The XX Factor

Why Condi and Darla Moore Were Right To Accept Augusta Membership

Team Condi (on this issue, at least)

Photograph by Mark Ralston/AFP/Getty Images.

Here’s a Tuesday morning thought experiment. If a private club of stodgy white guys had barred membership to people of your gender since its 1933 founding, and then suddenly it changed its mind and offered you a spot, would you take it? What if the very exclusive, very prestigious club had resisted calls to admit black members until it finally accepted one African-American man in 1990? What if it had raised eyebrows because all its caddies (it’s a golf club, natch) were black? Also, what if Martha Burk, chairwoman of the National Council of Women’s Organizations, had penned a letter to the club’s then-chairman (let’s call him Hootie Johnson) in 2002, challenging the club’s sexism, but the chairman clung to the old restrictions, even as advertisers withdrew their sponsorship from a very famous golf tournament held every year at the very exclusive club in protest?* What if the chairman had sworn that he would not admit women “at the point of a bayonet“?   

By now you’ve already figured out I’m talking about Augusta National’s announcement yesterday that it would welcome two women, Condoleezza Rice and Darla Moore (she’s the founder and chair of a think tank called the Palmetto Institute, and one of Fortune’s 50 most powerful American businesswomen) into its hallowed ranks. Augusta is the site of the Masters Tournament; this past April, the Georgia club sparked a media firestorm when it refused to roll out a symbolic green jacket for Ginni Rometty, the first female CEO of IBM. (Per tradition, the presidents of IBM and other major tournament sponsors automatically become Augusta members.)

But chairman Billy Payne changed his tune yesterday morning, in a warmly worded statement:

These accomplished women [Rice and Moore] share our passion for the game of golf and both are well known and respected by our membership … This is a significant and positive time in our club’s history and, on behalf of our membership, I wanted to take this opportunity to welcome them and all of our new members into the Augusta National family.

Yikes, the Augusta National family.
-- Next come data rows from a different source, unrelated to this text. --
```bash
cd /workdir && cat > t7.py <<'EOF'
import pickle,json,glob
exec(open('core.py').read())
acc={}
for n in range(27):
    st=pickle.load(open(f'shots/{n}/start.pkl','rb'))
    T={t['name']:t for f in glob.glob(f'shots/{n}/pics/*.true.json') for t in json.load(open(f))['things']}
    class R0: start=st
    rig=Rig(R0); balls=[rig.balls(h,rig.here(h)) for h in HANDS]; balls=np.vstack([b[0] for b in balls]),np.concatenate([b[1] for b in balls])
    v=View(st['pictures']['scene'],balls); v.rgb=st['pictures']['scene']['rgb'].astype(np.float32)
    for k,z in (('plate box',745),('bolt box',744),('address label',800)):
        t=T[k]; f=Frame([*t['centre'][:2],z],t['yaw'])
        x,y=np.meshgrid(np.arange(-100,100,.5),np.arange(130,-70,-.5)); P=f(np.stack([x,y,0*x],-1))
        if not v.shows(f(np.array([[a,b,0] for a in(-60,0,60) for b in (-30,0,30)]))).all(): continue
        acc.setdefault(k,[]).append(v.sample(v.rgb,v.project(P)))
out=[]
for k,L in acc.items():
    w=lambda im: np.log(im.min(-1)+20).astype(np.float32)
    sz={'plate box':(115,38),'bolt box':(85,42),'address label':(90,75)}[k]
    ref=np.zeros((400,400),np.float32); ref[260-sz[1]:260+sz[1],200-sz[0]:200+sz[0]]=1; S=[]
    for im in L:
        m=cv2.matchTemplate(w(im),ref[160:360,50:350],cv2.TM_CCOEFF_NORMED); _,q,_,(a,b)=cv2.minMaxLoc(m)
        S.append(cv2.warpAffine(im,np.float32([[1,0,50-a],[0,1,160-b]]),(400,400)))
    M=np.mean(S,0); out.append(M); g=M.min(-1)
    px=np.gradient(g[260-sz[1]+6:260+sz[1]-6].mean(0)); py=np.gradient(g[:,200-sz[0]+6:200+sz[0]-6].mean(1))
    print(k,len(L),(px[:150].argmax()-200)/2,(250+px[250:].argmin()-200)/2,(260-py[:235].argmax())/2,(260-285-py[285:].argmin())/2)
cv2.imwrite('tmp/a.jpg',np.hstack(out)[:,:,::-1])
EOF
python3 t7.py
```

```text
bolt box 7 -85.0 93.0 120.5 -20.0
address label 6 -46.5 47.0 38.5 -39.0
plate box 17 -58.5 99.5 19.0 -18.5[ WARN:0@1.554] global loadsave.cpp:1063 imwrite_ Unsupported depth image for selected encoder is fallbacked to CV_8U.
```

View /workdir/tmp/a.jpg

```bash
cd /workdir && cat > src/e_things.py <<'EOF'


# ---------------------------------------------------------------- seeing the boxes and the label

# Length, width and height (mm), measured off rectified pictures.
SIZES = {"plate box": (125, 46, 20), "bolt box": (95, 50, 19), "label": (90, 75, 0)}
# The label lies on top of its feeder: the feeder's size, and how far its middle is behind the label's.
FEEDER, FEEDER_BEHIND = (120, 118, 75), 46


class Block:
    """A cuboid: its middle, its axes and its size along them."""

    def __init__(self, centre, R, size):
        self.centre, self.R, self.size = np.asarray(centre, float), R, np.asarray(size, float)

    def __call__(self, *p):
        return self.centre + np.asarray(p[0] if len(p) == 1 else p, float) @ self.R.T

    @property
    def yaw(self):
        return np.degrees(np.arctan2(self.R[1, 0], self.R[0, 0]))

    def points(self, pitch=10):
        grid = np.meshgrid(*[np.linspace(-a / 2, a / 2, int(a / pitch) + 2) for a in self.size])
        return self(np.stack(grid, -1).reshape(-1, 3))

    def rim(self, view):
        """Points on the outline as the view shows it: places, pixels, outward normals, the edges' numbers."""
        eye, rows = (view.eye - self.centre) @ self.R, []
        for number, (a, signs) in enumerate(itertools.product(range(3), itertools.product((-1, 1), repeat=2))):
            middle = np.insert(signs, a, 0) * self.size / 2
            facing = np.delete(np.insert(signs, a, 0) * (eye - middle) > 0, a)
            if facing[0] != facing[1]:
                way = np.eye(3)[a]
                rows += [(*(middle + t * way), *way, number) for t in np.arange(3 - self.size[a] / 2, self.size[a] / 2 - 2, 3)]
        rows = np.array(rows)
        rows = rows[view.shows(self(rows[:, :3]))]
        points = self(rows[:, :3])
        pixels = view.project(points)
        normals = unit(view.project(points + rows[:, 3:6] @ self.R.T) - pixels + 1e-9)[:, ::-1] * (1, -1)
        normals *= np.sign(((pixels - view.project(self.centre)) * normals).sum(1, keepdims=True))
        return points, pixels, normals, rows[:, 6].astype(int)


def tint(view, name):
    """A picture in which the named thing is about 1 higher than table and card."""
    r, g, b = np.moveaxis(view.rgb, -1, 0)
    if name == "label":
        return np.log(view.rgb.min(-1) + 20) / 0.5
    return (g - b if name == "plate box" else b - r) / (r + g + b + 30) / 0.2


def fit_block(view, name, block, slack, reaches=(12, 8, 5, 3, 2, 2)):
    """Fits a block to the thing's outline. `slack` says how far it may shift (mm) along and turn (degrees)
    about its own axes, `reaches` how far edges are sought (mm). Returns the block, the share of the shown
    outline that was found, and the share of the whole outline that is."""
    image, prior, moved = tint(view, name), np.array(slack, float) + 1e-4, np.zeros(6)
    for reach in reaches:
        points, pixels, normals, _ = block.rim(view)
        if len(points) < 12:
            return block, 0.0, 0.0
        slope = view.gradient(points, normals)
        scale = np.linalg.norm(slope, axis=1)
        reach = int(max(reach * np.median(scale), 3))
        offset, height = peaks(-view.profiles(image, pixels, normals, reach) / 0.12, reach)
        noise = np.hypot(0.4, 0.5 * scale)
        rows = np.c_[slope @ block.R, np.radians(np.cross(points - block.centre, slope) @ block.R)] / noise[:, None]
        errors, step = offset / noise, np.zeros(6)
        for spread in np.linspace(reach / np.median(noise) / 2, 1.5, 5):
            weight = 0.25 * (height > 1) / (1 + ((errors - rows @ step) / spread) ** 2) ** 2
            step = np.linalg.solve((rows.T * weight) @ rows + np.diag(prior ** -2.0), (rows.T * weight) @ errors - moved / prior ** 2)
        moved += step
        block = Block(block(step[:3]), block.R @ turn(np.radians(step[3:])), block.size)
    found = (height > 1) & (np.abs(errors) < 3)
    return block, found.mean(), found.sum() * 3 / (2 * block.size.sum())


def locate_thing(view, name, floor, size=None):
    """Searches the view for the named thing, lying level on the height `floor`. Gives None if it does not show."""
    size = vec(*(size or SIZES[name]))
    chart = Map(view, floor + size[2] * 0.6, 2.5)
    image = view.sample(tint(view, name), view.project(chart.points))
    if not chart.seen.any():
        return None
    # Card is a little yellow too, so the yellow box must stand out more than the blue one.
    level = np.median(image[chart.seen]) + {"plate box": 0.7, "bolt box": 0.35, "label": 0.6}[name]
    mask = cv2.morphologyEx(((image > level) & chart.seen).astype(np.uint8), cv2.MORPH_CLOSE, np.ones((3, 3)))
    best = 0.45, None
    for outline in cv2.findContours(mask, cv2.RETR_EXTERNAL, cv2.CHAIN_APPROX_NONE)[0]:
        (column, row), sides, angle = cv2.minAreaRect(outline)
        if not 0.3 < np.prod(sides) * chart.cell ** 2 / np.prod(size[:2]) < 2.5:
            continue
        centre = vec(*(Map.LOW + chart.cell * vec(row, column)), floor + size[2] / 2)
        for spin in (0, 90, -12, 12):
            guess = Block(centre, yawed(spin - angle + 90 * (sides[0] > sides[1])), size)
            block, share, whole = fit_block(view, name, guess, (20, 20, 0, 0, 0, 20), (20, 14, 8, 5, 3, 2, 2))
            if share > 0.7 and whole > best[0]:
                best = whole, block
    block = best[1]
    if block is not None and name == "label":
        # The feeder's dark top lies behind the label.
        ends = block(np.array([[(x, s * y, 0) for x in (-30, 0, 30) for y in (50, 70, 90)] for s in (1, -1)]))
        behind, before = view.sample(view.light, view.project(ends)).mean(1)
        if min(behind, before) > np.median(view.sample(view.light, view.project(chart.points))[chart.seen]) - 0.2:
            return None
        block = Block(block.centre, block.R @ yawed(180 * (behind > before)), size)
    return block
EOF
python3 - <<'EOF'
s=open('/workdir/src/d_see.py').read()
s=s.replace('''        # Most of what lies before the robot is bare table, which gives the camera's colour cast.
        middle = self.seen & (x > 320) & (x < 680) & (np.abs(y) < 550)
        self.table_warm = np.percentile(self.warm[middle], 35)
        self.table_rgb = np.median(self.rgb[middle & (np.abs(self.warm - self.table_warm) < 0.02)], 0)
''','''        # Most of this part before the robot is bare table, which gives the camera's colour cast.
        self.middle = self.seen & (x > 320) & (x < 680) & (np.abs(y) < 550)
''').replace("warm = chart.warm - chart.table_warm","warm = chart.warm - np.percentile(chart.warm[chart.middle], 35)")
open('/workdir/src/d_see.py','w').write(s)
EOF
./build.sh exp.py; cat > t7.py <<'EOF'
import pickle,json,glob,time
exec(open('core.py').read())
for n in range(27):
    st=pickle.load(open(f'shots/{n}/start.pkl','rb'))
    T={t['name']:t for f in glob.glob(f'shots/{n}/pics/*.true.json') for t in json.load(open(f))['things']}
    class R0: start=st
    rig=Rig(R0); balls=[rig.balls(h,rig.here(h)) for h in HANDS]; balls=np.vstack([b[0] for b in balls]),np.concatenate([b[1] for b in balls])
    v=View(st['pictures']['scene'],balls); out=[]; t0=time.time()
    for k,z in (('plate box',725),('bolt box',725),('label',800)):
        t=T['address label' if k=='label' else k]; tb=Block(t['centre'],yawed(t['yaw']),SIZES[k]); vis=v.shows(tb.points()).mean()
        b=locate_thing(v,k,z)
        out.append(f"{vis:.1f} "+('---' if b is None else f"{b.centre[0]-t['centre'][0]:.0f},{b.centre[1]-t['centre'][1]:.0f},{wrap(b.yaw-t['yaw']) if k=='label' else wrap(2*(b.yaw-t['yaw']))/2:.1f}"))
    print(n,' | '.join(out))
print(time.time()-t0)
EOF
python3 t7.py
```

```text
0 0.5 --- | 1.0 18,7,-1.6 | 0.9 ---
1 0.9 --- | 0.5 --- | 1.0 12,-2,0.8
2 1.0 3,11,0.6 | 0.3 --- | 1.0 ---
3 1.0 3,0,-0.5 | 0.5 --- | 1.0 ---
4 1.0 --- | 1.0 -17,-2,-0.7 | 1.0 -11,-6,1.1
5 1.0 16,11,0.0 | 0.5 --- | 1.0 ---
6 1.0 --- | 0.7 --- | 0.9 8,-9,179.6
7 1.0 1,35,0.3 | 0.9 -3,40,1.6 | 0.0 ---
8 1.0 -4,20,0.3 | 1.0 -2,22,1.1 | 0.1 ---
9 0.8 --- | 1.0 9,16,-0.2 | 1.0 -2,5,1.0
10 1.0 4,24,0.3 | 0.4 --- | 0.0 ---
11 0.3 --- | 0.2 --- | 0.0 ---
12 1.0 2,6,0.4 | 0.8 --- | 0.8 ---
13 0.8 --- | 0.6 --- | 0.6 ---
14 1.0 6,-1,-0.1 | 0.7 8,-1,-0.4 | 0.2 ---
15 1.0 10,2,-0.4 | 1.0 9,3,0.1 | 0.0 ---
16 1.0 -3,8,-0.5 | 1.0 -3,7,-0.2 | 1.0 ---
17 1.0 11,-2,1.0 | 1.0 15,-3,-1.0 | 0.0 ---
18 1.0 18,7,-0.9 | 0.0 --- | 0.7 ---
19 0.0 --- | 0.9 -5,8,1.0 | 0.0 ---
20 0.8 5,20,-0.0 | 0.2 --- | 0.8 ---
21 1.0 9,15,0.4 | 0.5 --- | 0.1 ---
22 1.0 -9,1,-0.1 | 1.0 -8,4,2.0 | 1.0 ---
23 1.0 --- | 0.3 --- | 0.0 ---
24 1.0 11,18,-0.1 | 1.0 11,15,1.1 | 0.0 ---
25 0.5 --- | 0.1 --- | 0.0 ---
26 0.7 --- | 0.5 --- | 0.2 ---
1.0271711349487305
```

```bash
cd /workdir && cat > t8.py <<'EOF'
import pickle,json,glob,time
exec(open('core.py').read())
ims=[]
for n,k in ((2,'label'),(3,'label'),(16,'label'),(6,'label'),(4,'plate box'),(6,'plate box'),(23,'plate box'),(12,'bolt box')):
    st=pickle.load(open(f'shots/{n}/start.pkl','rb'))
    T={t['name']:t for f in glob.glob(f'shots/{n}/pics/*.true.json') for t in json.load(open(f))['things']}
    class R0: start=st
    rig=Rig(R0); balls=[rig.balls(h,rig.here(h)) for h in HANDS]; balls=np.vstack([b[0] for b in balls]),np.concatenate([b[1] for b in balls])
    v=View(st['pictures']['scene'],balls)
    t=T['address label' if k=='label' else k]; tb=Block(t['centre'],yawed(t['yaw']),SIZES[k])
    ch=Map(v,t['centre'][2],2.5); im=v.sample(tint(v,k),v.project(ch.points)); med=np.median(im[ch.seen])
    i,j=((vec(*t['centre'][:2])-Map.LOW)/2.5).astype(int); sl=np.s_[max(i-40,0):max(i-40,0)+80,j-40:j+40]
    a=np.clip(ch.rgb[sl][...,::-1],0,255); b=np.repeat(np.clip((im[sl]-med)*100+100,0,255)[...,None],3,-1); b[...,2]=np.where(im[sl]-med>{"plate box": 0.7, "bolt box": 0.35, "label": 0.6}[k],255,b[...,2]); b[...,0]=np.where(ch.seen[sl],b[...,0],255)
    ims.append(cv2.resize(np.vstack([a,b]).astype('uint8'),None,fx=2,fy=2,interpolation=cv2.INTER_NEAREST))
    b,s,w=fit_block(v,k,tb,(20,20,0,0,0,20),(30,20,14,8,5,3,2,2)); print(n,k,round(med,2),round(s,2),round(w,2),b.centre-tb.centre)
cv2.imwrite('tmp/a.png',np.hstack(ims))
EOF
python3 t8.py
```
That is one Thanksgiving dinner I would want to skip. I’m picturing an heirloom table crammed with elderly white men making inappropriate comments about “the poors” and the “coloreds” and how it’s a shame girls these days are too busy hollering about the wage gap to learn how to cook right. It’s this vision of unrepentant bigotry, I think, that has given rise to the condemnations of Rice and Brown as traitors to their gender. Comments trickling into the lady blogosphere yesterday—“What is wrong with Condi?” “Screw those guys … I don’t understand Condoleezza’s reasoning behind this at all”—hint that Rice and Moore are endorsing a racist, sexist institution out of personal vanity. And to be fair, if admitting a few token women in 2012 buys the club a pass for years to come, the new inductees won’t have done much for equality. (Augusta does not release its membership lists, so there’s no way to check how many black golfers since Ron Townsend have donned the green jacket, but it’s certain that the media gave the club a break about its racism after 1990.)

There are plenty of signs that Augusta remains stubbornly backward. Rometty, for instance, has still not been offered a spot. No one should imagine that Augusta’s work is done just because it’s opened its doors this once to a pair of women.

Nonetheless, I prefer to see the gesture toward Rice and Moore as a positive one, and their acceptance of the invitation as a step forward for the club and equality (let’s not forget: Rice isn’t just a woman, she’s a black woman). A bastion of unapologetic sexism is finally bending a little to the times; the two new members are helping it transcend its past. While it would be delicious to hear an enlightened lady informing Augustans she didn’t want any part in their bigoted set, the organization will never be able to do what we want it to do—embrace female members—without … actual female members to embrace. Maybe Rice and Moore are actually taking one for the team. After all, we armchair critics don’t have to socialize with Augusta National dinosaurs for 18 holes.

*Correction, August 21, 2012: This piece originally misspelled the last name of women’s rights activist Martha Burk.